Da mesma forma, uma obstrução dos ovidutos (trompas)
consecutiva a uma salpingite (inflamação das trompas
por exemplo) pode impedir a progressão dos óvulos.
As
anomalias da nidação
Uma vez fecundados os óvulos, os ovos sofrem várias
divisões mas ficam livres nos cornos uterinos antes de
se implantarem na mucosa uterina. Esta deve estar pronta para
recebê-los para permitir a formação de placentas
e portanto do fornecimento nutritivo necessário ao desenvolvimento
dos embriões.
Vários obstáculos (infecção, hiperplasia
glandular e cística, etc.) podem perturbar esta etapa.

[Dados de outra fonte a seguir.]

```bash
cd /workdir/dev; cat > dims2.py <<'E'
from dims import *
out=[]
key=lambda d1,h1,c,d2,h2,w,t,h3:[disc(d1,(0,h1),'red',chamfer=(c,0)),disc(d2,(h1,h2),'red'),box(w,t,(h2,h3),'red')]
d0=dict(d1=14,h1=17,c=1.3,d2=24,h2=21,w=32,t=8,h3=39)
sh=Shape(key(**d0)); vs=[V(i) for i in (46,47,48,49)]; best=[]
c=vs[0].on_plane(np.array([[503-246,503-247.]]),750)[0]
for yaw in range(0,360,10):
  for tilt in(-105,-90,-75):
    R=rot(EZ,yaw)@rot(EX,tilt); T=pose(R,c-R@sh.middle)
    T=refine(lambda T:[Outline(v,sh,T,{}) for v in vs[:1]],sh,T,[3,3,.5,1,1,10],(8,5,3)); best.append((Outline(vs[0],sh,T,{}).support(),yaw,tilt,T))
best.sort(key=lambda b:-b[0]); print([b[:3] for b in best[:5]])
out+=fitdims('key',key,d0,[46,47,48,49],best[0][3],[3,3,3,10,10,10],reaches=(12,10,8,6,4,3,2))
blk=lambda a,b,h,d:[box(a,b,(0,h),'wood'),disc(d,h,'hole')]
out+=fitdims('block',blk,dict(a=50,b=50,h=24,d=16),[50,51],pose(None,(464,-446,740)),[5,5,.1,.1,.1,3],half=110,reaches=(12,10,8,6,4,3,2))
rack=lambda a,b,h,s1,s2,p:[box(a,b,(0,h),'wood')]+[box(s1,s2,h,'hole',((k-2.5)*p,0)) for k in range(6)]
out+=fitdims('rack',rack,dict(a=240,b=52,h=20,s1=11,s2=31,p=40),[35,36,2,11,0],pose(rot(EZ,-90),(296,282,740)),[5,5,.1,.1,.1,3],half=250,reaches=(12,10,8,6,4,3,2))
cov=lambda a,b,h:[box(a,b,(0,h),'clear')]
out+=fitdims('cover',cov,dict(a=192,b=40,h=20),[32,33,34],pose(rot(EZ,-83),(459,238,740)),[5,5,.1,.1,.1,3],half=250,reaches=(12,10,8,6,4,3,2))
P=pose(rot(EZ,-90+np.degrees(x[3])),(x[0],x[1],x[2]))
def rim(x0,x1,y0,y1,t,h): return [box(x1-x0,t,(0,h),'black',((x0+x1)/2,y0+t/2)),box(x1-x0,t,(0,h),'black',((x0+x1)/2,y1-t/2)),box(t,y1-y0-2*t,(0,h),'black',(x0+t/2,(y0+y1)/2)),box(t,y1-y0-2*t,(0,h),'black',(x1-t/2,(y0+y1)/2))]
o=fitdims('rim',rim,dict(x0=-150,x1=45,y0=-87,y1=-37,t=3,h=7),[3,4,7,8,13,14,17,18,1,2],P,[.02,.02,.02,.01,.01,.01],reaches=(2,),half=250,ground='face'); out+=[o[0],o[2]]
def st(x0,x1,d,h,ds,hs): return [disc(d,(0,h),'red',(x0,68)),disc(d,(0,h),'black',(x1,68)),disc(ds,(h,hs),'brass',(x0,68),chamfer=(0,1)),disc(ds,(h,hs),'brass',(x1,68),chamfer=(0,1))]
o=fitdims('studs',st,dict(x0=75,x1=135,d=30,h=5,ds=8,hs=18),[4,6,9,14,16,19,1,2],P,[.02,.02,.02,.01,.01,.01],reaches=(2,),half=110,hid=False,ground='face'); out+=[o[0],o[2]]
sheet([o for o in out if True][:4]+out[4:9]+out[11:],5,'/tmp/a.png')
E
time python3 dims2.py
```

Da mesma forma, o útero de cadelas que têm cios muito
próximos uns dos outros não dispõe de um
tempo suficiente para retomar a sua forma inicial e não
está portanto apto a receber os embriões. Um tratamento
com progesterona permite então impor ao útero destas
cadelas um descanso de compensação necessário
à sua maturação.
Algumas carências alimentares (vitaminas A e E) poderiam
intervir nesta etapa, mas geralmente provocam anteriormente sintomas
muito mais aparentes e evocados de má nutrição.
As
anomalias da gestação
Os primeiros dias do desenvolvimento dos filhotes constituem a
embriogênese e correspondem à diferenciação
dos seus tecidos. Compreende-se que, durante este período,
os fetos sejam especialmente sensíveis a todas as doenças
ou a todas as intoxicações que poderiam afetar sua
mãe.
Para diminuir estes riscos de mortalidade (reabsorção
embrionária, aborto) ou de má formações
(teratogênese) é aconselhável se abster de
qualquer tratamento medicamentoso durante os vinte primeiros dias
de gestação.
Várias outras causas podem igualmente estar na origem de
uma interrupção da gestação:
· incompatibilidade genética entre o macho e a fêmea
que possuem ambos uma tara recessiva letal tornando os embriões
homozigotos não viáveis;
· certas anomalias cromossômicas;
· uns cem números de germes considerados abortivos
ou teratogênicos:
- vírus: herpes, vírus da cinomose,
- parasitas: toxoplasmas,
- bactérias: salmonelas, pasteurelas,
- alguns deles assumem proporções epizoóticas
tais como a brucelose canina nos Estados Unidos;
· todos os traumatismos, sejam eles físicos ou psicológicos,
podem às vezes provocar abortos completos ou parciais (expulsão
de uma parte da ninhada e prosseguimento da gestação
a termo);
· involução do corpo lúteo que secreta
a progesterona, indispensável à cadela durante toda
a gestação.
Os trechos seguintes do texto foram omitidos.